1. Les États membres et la Commission prennent toutes les mesures nécessaires pour que les données collectées et reçues dans le cadre du présent règlement soient traitées conformément aux règles applicables en matière de secret des données à caractère professionnel ou commercial.
2. Les données échangées entre les États membres et la Commission ne peuvent être transmises à des personnes autres que celles dont les fonctions, dans les États membres ou les institutions communautaires, exigent qu’elles y aient accès, sauf si les États membres qui les communiquent y consentent expressément.
3. Les données visées au paragraphe 1 ne sont utilisées à aucune autre fin que celles prévues par le présent règlement, sauf si les autorités qui les communiquent consentent expressément à l’utilisation de ces données à d’autres fins et sous réserve que les dispositions en vigueur dans l’État membre de l’autorité qui reçoit les données n’interdisent pas un tel usage.
4. Les données communiquées dans le cadre du présent règlement à des personnes qui travaillent pour des autorités compétentes, des tribunaux, d’autres instances publiques et la Commission ou l’organisme désigné par celle-ci, dont la divulgation porterait préjudice:
| a) | à la protection de la vie privée et de l’intégrité de l’individu, en conformité avec la législation communautaire relative à la protection des données à caractère personnel; |
| b) | aux intérêts commerciaux d’une personne physique ou morale, y compris en ce qui concerne la propriété intellectuelle; |
| c) | aux procédures juridictionnelles et avis juridiques; ou |
| d) | aux activités d’inspection ou d’enquête, |
sont soumises aux règles applicables en matière de confidentialité. Les informations peuvent toujours être divulguées si cela se révèle nécessaire pour faire cesser ou interdire une infraction aux règles de la politique commune de la pêche.
5. Les données visées au paragraphe 1 bénéficient de la même protection que celle qui est accordée à des données similaires par la législation nationale des États membres qui les reçoivent et par les dispositions correspondantes applicables aux institutions communautaires.

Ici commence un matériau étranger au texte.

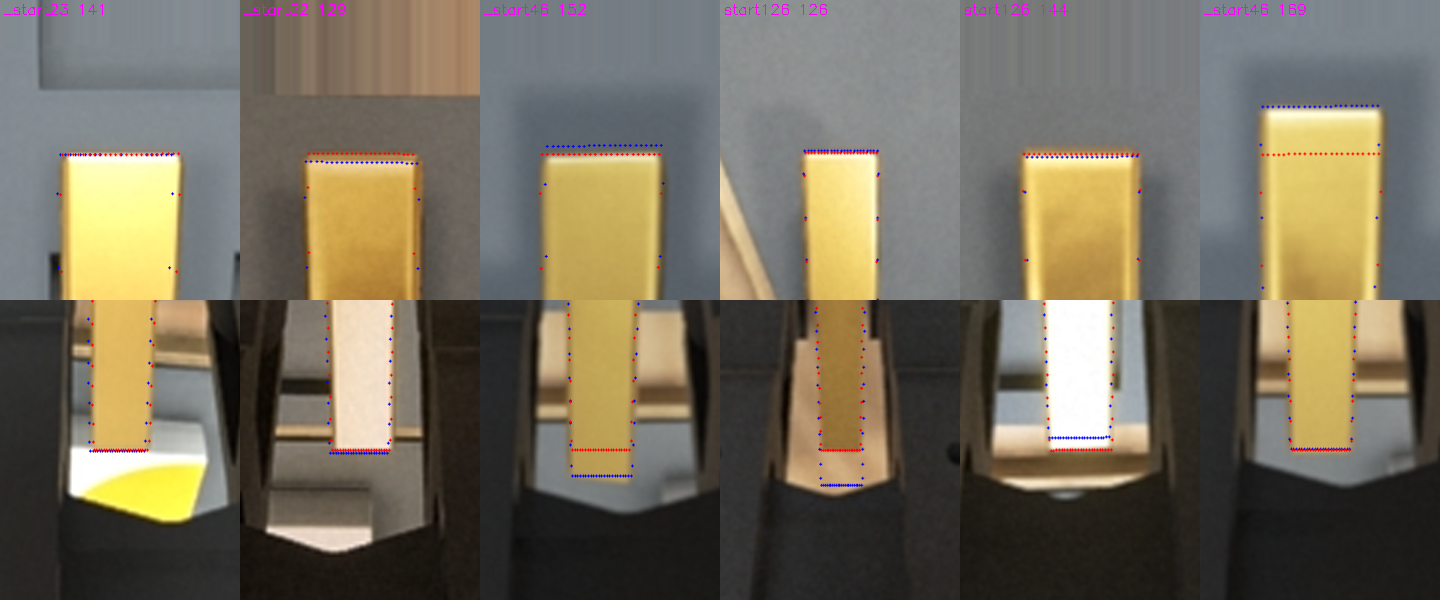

6. Le présent article ne peut être interprété comme faisant obstacle à l’utilisation des données obtenues conformément au présent règlement dans le cadre des poursuites judiciaires ou des procédures entamées ultérieurement du fait de l’inobservation des règles de la politique commune de la pêche. Les autorités compétentes de l’État membre qui communique les données sont informées de tous les cas où lesdites données sont utilisées à ces fins.
7. Le présent article ne porte pas atteinte aux obligations découlant des conventions internationales concernant l’assistance mutuelle en matière pénale.